Start with Basic Concepts.
 
  • #3
nuuskur said:
Is there anywhere to look for proofs that deal in tackling the set theoretic operations - what can and what can't be expressed through another operation?

That's an interesting question. It is not answered systematically by introductory treatments of set theory.
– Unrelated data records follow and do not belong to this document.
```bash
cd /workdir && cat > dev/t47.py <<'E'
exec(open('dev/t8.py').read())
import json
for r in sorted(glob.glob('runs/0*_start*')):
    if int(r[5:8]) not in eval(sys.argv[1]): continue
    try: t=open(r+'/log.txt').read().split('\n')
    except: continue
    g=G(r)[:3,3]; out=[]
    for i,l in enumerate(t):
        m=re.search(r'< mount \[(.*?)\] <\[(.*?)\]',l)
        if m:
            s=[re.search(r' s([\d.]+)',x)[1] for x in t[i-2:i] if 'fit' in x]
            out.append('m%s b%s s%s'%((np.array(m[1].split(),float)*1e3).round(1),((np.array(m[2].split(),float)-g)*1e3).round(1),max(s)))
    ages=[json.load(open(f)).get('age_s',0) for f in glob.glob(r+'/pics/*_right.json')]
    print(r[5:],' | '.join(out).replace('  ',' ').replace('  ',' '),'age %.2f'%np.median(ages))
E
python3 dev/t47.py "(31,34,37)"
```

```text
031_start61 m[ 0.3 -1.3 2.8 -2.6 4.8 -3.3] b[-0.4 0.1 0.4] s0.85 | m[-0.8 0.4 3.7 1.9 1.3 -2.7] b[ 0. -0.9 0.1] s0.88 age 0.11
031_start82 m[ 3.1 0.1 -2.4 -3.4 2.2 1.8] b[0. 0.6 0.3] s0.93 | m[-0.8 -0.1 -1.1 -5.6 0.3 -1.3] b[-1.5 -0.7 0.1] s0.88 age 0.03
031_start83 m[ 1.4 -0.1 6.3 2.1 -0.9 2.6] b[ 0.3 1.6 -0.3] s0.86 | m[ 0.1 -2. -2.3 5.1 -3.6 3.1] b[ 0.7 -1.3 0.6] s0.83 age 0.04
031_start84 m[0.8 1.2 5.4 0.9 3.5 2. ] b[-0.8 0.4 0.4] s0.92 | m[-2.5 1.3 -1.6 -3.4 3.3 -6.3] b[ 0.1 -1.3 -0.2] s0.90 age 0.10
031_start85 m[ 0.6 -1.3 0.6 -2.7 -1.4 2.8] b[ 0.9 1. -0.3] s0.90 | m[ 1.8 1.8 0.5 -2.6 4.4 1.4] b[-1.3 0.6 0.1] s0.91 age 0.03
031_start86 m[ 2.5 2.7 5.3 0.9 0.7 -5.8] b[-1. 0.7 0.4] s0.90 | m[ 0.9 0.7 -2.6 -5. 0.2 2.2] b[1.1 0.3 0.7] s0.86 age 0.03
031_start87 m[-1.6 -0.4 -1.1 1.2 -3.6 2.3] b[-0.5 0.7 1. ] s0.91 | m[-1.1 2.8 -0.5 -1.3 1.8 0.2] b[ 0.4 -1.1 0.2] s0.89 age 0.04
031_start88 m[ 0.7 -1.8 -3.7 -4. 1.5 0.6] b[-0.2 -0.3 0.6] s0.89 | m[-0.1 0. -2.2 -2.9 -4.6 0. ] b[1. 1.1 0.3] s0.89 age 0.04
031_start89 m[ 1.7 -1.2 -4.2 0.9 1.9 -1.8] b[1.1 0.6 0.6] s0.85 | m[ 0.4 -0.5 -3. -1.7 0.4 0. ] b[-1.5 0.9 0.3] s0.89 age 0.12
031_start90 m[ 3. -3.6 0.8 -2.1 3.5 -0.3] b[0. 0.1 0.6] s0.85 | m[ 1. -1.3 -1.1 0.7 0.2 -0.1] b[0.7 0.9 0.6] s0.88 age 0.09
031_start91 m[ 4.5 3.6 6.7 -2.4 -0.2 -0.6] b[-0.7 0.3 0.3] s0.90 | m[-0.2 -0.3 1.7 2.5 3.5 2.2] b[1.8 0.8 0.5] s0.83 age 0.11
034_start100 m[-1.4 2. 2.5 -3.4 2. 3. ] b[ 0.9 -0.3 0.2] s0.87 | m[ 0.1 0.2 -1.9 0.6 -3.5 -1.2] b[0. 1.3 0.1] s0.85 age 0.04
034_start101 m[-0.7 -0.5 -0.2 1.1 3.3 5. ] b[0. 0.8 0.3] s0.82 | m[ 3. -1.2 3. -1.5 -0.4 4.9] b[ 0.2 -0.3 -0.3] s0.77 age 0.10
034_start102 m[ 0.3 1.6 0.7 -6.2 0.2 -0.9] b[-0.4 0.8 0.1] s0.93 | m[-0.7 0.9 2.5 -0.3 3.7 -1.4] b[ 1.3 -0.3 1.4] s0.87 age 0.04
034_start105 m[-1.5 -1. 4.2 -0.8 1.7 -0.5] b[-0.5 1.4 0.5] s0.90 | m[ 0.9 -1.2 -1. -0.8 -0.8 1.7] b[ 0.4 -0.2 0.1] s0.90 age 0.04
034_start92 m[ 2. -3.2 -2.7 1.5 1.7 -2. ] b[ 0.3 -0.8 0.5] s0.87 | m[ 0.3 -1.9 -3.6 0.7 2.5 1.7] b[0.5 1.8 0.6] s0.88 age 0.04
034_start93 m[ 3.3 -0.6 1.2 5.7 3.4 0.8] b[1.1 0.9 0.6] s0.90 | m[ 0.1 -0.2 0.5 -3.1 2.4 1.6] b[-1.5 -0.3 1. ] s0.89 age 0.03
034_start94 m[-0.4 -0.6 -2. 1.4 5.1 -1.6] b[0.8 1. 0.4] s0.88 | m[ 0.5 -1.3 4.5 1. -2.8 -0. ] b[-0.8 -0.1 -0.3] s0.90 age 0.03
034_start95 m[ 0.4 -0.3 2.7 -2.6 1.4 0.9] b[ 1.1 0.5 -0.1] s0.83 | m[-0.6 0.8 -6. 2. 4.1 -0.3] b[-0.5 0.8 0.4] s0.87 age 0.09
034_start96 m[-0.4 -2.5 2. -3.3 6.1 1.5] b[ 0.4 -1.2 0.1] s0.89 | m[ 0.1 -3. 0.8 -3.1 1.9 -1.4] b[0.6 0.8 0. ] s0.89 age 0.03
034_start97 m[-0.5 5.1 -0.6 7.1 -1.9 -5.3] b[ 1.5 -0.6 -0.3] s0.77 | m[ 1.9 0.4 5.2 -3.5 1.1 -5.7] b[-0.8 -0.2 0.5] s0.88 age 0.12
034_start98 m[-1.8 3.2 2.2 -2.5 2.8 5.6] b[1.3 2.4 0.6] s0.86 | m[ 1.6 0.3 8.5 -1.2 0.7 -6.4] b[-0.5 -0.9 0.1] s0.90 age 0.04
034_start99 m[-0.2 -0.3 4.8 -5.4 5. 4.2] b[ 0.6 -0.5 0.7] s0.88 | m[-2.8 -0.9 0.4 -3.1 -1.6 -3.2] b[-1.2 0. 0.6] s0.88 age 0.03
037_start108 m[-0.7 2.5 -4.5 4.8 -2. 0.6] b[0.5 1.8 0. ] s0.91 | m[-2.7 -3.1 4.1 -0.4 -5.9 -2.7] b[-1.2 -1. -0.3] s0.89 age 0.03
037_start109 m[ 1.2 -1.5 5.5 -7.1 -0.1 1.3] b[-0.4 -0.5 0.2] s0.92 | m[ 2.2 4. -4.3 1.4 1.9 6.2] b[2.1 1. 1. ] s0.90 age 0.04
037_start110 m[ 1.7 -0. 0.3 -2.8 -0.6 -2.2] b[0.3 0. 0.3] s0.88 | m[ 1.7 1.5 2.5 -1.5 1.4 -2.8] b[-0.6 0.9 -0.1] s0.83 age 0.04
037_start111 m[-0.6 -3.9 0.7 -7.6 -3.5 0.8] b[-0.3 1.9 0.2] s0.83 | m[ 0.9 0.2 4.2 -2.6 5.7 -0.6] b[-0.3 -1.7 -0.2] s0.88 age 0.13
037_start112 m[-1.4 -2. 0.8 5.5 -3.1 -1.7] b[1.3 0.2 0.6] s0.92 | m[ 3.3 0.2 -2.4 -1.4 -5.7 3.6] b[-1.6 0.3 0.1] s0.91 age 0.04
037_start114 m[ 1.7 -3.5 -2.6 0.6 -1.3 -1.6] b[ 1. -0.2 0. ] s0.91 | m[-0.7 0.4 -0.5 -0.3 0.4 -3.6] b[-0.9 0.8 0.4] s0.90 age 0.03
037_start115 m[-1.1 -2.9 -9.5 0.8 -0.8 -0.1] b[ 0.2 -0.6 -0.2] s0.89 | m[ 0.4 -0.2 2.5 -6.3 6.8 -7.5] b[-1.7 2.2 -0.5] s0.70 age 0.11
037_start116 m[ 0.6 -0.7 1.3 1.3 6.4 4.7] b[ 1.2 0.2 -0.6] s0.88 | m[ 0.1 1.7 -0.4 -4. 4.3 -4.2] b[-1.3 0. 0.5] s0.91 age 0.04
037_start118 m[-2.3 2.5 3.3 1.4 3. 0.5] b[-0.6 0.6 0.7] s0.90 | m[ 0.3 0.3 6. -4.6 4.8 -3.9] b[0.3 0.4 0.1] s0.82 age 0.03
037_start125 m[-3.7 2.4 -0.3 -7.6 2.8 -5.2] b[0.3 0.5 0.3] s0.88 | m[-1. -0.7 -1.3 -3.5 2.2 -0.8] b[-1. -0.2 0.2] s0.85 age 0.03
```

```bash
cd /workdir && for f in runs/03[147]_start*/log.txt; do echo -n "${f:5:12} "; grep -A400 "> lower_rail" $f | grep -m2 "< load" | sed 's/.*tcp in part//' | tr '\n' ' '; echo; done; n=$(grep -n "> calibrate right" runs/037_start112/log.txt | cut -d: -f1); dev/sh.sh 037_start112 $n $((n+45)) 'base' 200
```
It amounts to a question about logical operations. Elementary set theoretic operations on sets produces a set S. The definitions of the S will be given in terms of the relation "is an element of" between an element and a set and the logical connectives "AND" and "OR", and the logical operator "NOT". For example [itex] A \cap B^c = S [/itex] defines [itex] S[/itex] as [itex] \{x: x \in A\ and\ not\ (x\in B) \} [/itex].

So I think deciding if two set theoretic operations do or don't produce equal sets comes down to showing that two logical expressions are or are not equivalent. That can be done by truth tables or theorems about propositional logic.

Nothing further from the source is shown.